The function of CarbonSIRGE is two-fold: mitigation of climate change through the reduction of atmospheric concentrations of CO2 by geologic storage of carbon and adaptation to climate change through the reduction of flood risks by raising the elevation of flood-prone areas. For the purposes of this analysis, we will focus on the removal and storage of CO2. Our functional unit is the construction and operation of CarbonSIRGE facilities that can achieve 1.1 Mt/yr of CO2 removal and storage. The processes involved in the LCA are depicted in the figure below. Life cycle phases included are raw materials extraction and processing, installation, and operation. End-of-life of the facilities was not included since the equipment can be removed and reused at another location. Instead, we assumed that new equipment was needed at each location, thus likely overestimating impacts associated with capital equipment. Each facility was assumed to operate for a period of two years.

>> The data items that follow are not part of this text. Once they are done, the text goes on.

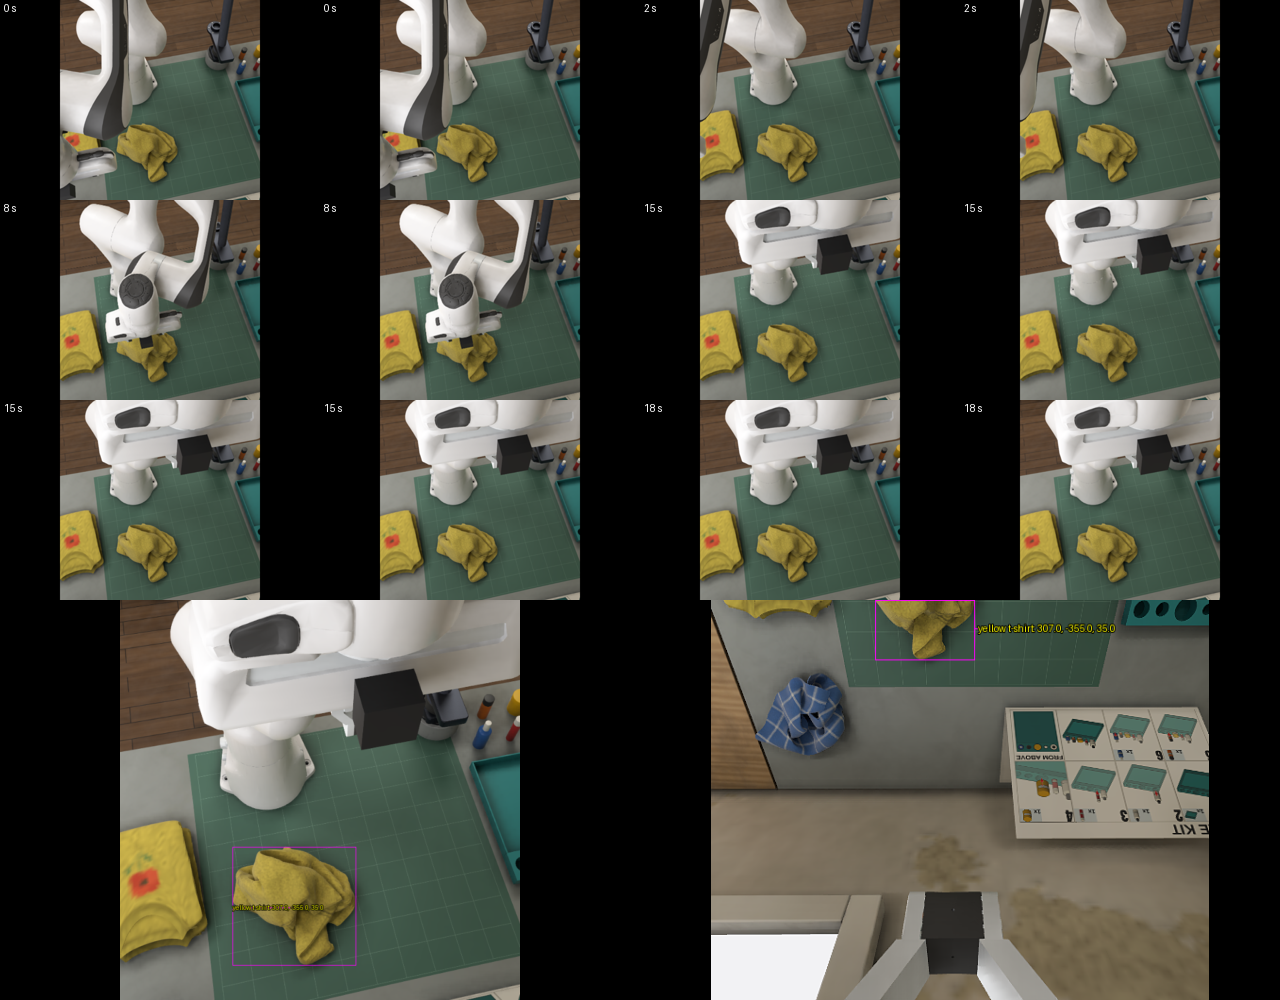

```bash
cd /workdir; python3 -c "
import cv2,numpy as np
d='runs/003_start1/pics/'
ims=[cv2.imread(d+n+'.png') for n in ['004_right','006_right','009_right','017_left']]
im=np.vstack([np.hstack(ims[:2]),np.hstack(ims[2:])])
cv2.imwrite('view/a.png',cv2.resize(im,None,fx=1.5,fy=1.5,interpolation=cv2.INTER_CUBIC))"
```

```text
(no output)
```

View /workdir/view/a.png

During the life cycle inventory (LCI) step, we track flows of material and energy through our product system to identify a set of environmental flows to and from the environment for the delivery of our functional unit. For this study we used the ecoinvent 3.7 cutoff LCI database (Wernet et al. 2016). Product flows and amounts are reported at this link.
The impact assessment method used was TRACI 2.1 (Bare et al. 2012). Based on the inventory presented in Table 8, the impact results were calculated, as presented in the table below.
|Acidification (AP)||4.38E+03||kg SO2-eq|
|Eutrophication (EP)||2.61E+03||kg N-eq|
|Fossil fuel depletion (FFD)||8.43E+05||MJ surplus|
|Global warming (GWP)||6.19E+05||kg CO2-eq|
|Ozone depletion (ODP)||8.09E-02||kg CFC-11-eq|
|Respiratory effects||9.68E_02||kg PM2.5-eq|
A breakdown of these results based on the different processes in Figure S13 is presented in Figure S15. As can be seen, the processes contribute vastly different proportions to the different impact categories. Site preparation, specifically production of equipment, is the major contributor to toxicity and eutrophication impacts. For the other impact categories, electricity (to run pumps) and transport (for both equipment and materials) together are the major contributors.
Looking more closely at global warming potential (GWP), pump production contributes around 24%, followed by electricity (23%), GHG leakage (15%), sawdust (11%), transport (10%), and guar gum (7%). The total 619 t CO2-eq of emissions represent around 4% of the 17.3 kt CO2-eq sequestered over the two-year operation of the site.